Almost everyone will agree (most hypocritically) that piracy is wrong, most people however don’t care. They do not see the effects of it and are stuck in their own individual world. Even those who don’t pirate may have a problem with anti-piracy measures. These measures, like requiring a constant internet connection can be frustrating and problematic and they punish the good, the bad and the ugly.

Though not as big a problem in the Western world, not all gamers have access to an internet connection. By implementing such a scheme means you have already alienated a proportion of your market, hence you are already losing money. The number of people cut out must be less than the number who would have pirated the game but have instead bought it, otherwise it makes no financial sense.

The internet is not a universal amenity, it may seems so in the West but go to slightly poorer countries where gamers still do exist and you’ll find people who are left out by such schemes totally. Even in the West, though most people may have internet, not everyone has a connection that is fast or reliable enough to handle a game, so that’s even more people cut out, unnecessarily you could argue. Playing an online game and seeing lag and frame-rate drops will show you how many people still don’t have an internet connection that is good enough for pristine gaming. Not only is there the speed of the whole service but the reliability of it too. Cheap ISPs often have poor service and games will require a constant uninterrupted connection. You would have seen your FIFA match destroyed by poor connection as if a certain Turkish referee had come and refereed the game. In SimCity you might see hours of hard work destroyed by an intermittent connection as if you’d unleashed a disaster in your city.
"EA Servers are down, we apologise for fu***ing up your game"
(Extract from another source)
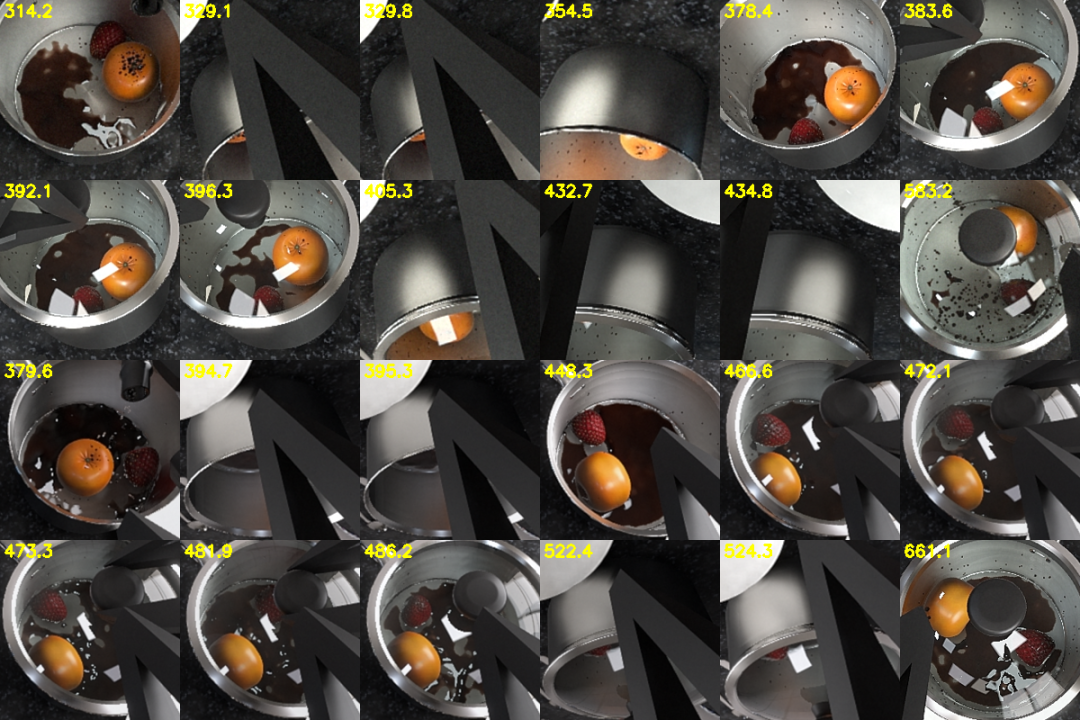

It is not necessarily on your side either. EA has been having server issues all week with SimCity (and for a considerable amount of time longer for other games), thus stopping people playing a game which they have paid £35 for. You've done nothing wrong, and yet you can’t play your game because EA have screwed up (again).

With the internet always comes the idea of safety. Though unlikely, having your game constantly connected means that it is more vulnerable than if it wasn't  SimCity for many will still be a single player game and running the risk of losing something in game or having your account hacked is not worth it simply to play multiplayer with others.

Piracy is a huge problem for the gaming industry and it is only gaining momentum. Already developers are going bust and this will only continue unless piracy rates decrease. But no one likes being forced to do something, particularly when you feel like you’re being punished for the wrong-doing of others. In order to stop piracy developers, publishers and distributors will have to find a more ingenious method. At the end of the day, can you really prevent piracy? The only way to stop it is to change people’s mind sets. Gamers need to be persuaded to part with their cash, not be forced to. Publishers need to take a more softly softly approach. They need to deal with the situation like Gandhi and not like Stalin, after all, India is a rising superpower and Russia, well isn't.